April 3, 2018 // 11:18 a.m.
SiFive, a company founded by the creators of the RISC-V open instruction set architecture (ISA), has announced it has secured another £36 million in funding for a to-date total of £45.6 million - cash it is going to use to provide a billion RISC-V cores for Western Digital.
Founded in 2015 by Krste Asanović, Yunsup Lee, and Andrew Waterman, three of the University of California at Berkeley researchers who originated the RISC-V ISA, SiFive's approach to the semiconductor industry is an interesting one. Like Arm, the company runs fabless; unlike Arm, however, the core of its technology, the RISC-V ISA itself, is entirely open and available for all to use and exploit. SiFive operates by taking this open ISA and creating off-the-shelf and customisable implementations, allowing companies to design and produce semi-custom processors, microcontrollers, and system-on-chips (SoCs) at a fraction of the cost of traditional vendors and their proprietary IP.
The company's latest round of funding - by far its biggest yet - comes on top of the news that it has signed an agreement with storage giant Western Digital to provide the RISC-V cores for its future products. Announced in November last year, Western Digital's plan is to replace proprietary architectures - Arm, x86, and MIPS - in its storage products with RISC-V equivalents, now to be based on SiFive's Freedom platform, with a view to shipping a billion cores within the next two years.

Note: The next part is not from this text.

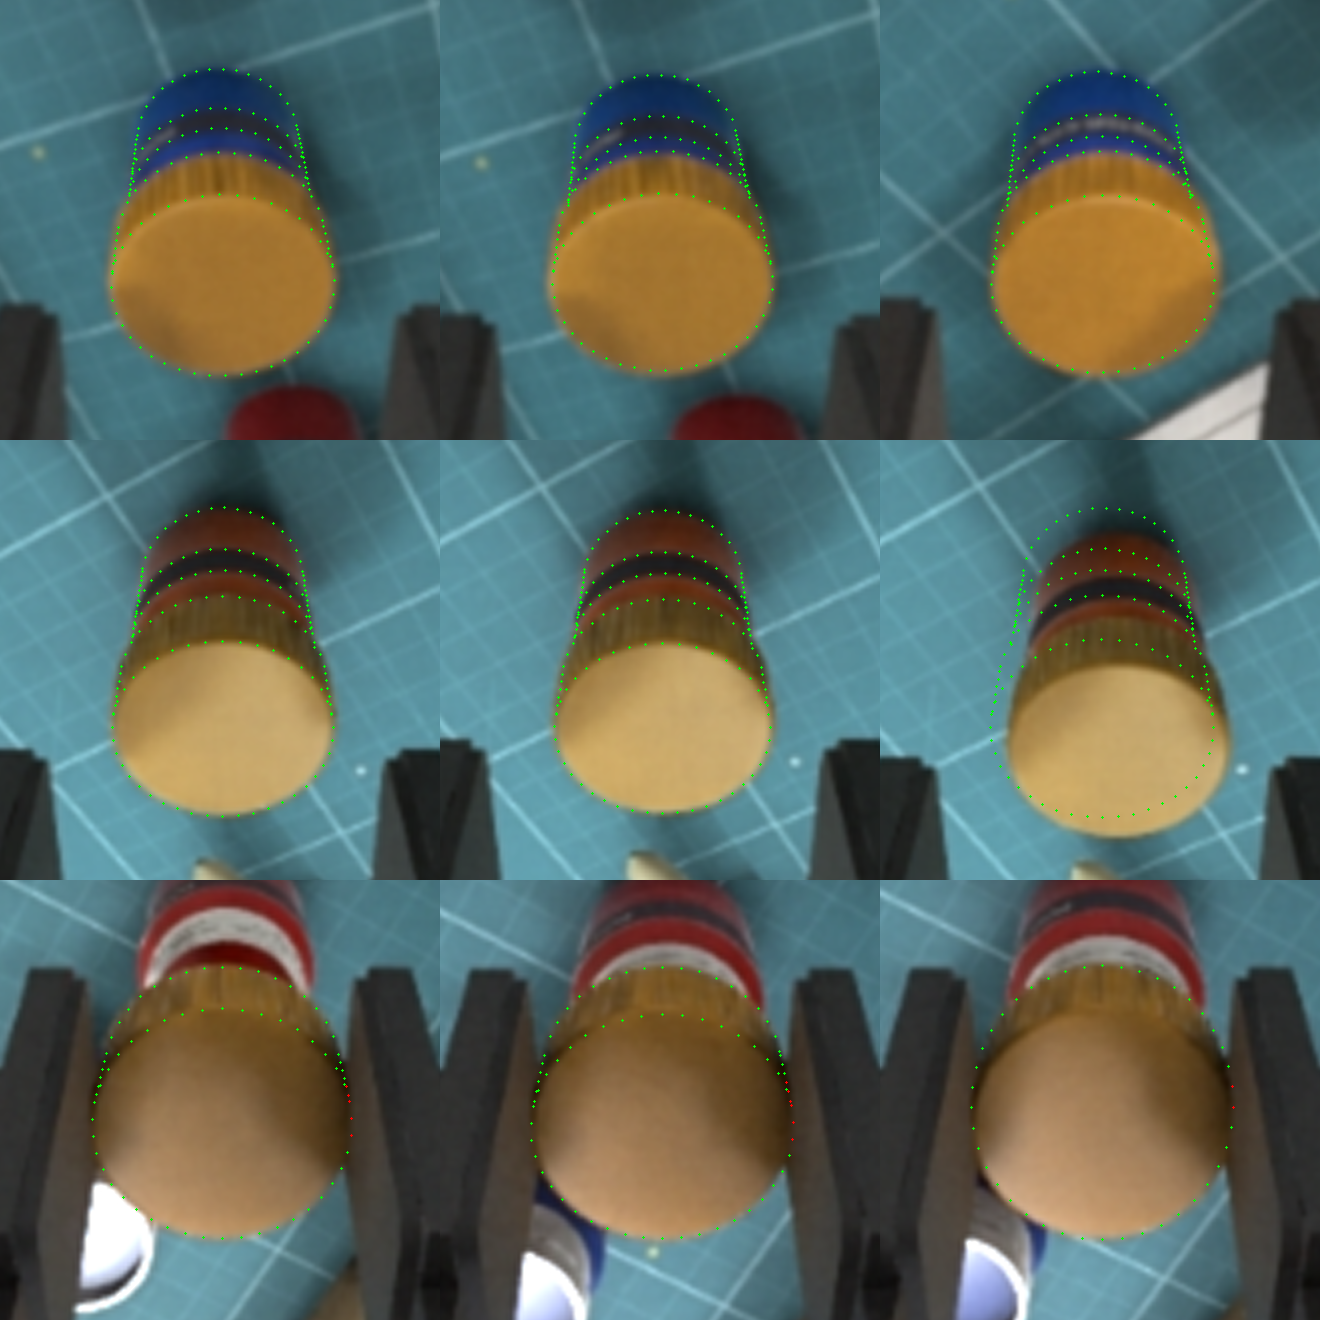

'RISC-V delivers a platform for innovation unshackled from the proprietary interface of the past. This freedom allows us to bring compute closer to data to optimise special purpose compute capabilities targeted at Big Data and Fast Data applications,' claims Western Digital's chief technology officer Martin Fink of his company's decision to focus on RISC-V. 'The next generation of applications like Machine Learning, AI, and Analytics require this ability to focus on a specific task. Western Digital is focused on the next generation of innovation to enable this new class of applications to deliver the possibilities of data.'
SiFive's latest design, unveiled in February, is the Linux-compatible HiFive Unleashed single-board computer (SBC), which packs a 64-bit Freedom U540 system-on-chip design with four 1.5GHz cores and a fifth lower-power management core.